She neglects to draw the rather obvious comparison with the disintegration of the Roman Empire, and of course the barbarian issue is different this time, but otherwise this is excellent.WASHINGTON -- In the mid-'80s, after I had been covering the post-colonial Third World for rather too many trying years, I began to notice some disturbing developments across the world.
Oh no, I said to myself at first, of course it cannot be true! We were, after all, the children of the euphoric aftermath of World War II, when we rebuilt the world for the good of mankind. America assumed that the dozens of poor states of Asia, Africa and the Middle East that had emerged from years of colonialist humiliation would stand tall as new, spontaneously born, independent states -- and we assumed that we would help them.
But slowly I began to realize, instead, that we were witnessing the first stages of a massive disintegration of fragile nation-states, or what today we call "failed states." At that point, I tried to put all my fears together in a lead piece for Encyclopedia Britannica, called "Our Disintegrating World: The Menace of Global Anarchy."

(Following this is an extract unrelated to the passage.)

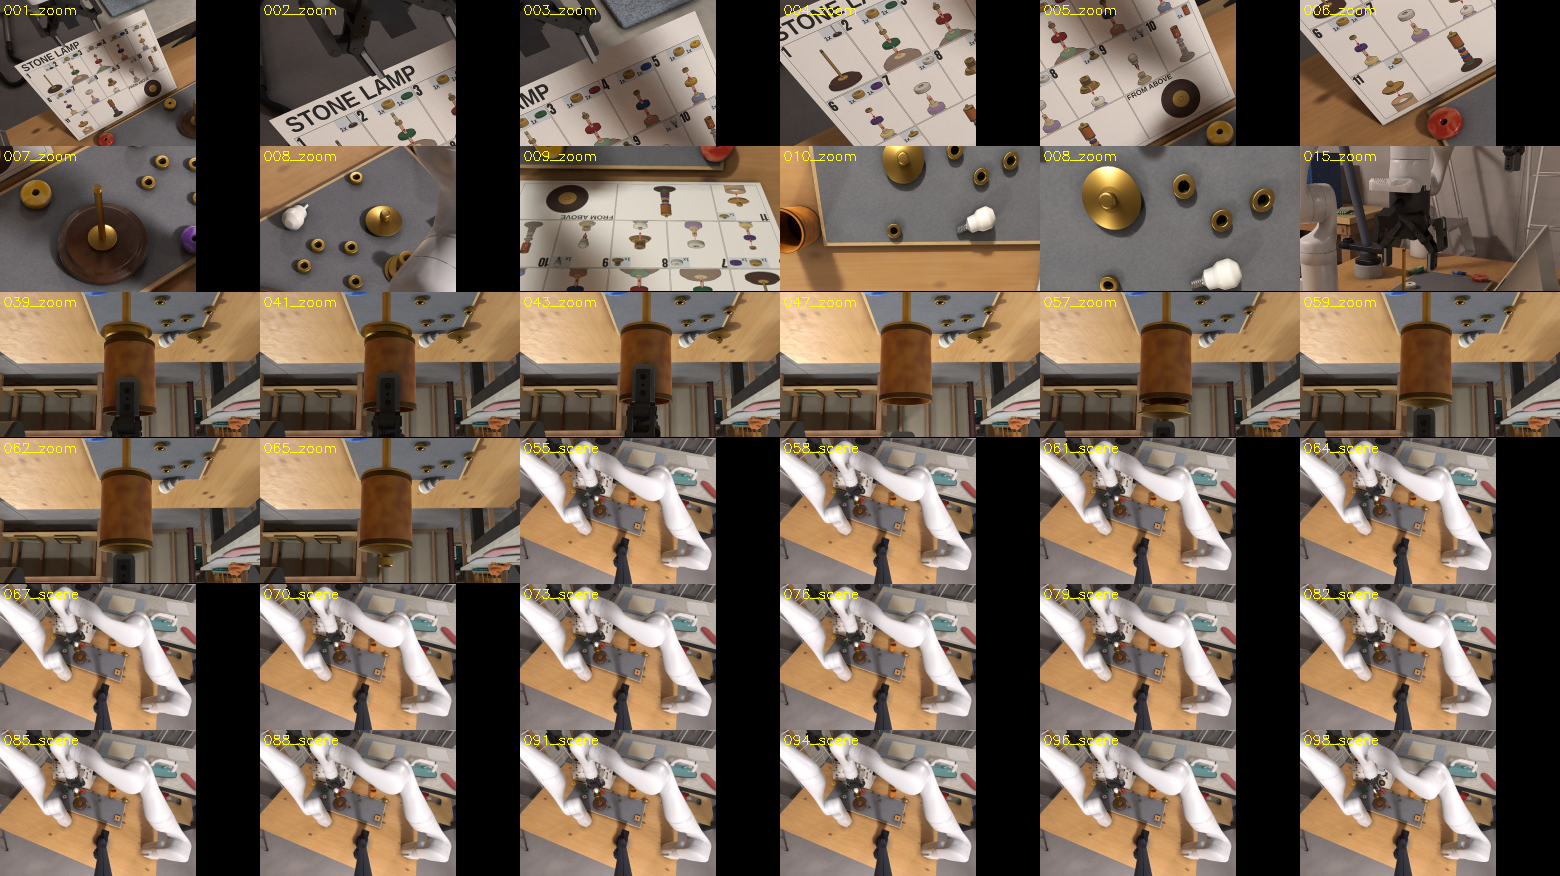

"What has happened in the 1970s and 1980s," I wrote, "is that the world is quietly but relentlessly being rent by a slow-motion disintegration. The components of this dangerous new world: tribes, clans, religious fundamentalism of every faith, city gangs, death squads, terrorist movements, guerrilla movements and other narrow and rabid self-interest groups." Then, ironically, I used Lebanon as the example of the disintegration at the hands of these "irregulars," which occurred when the careful compacts that ruled the power structures in that unfortunate land broke down in the mid-'70s.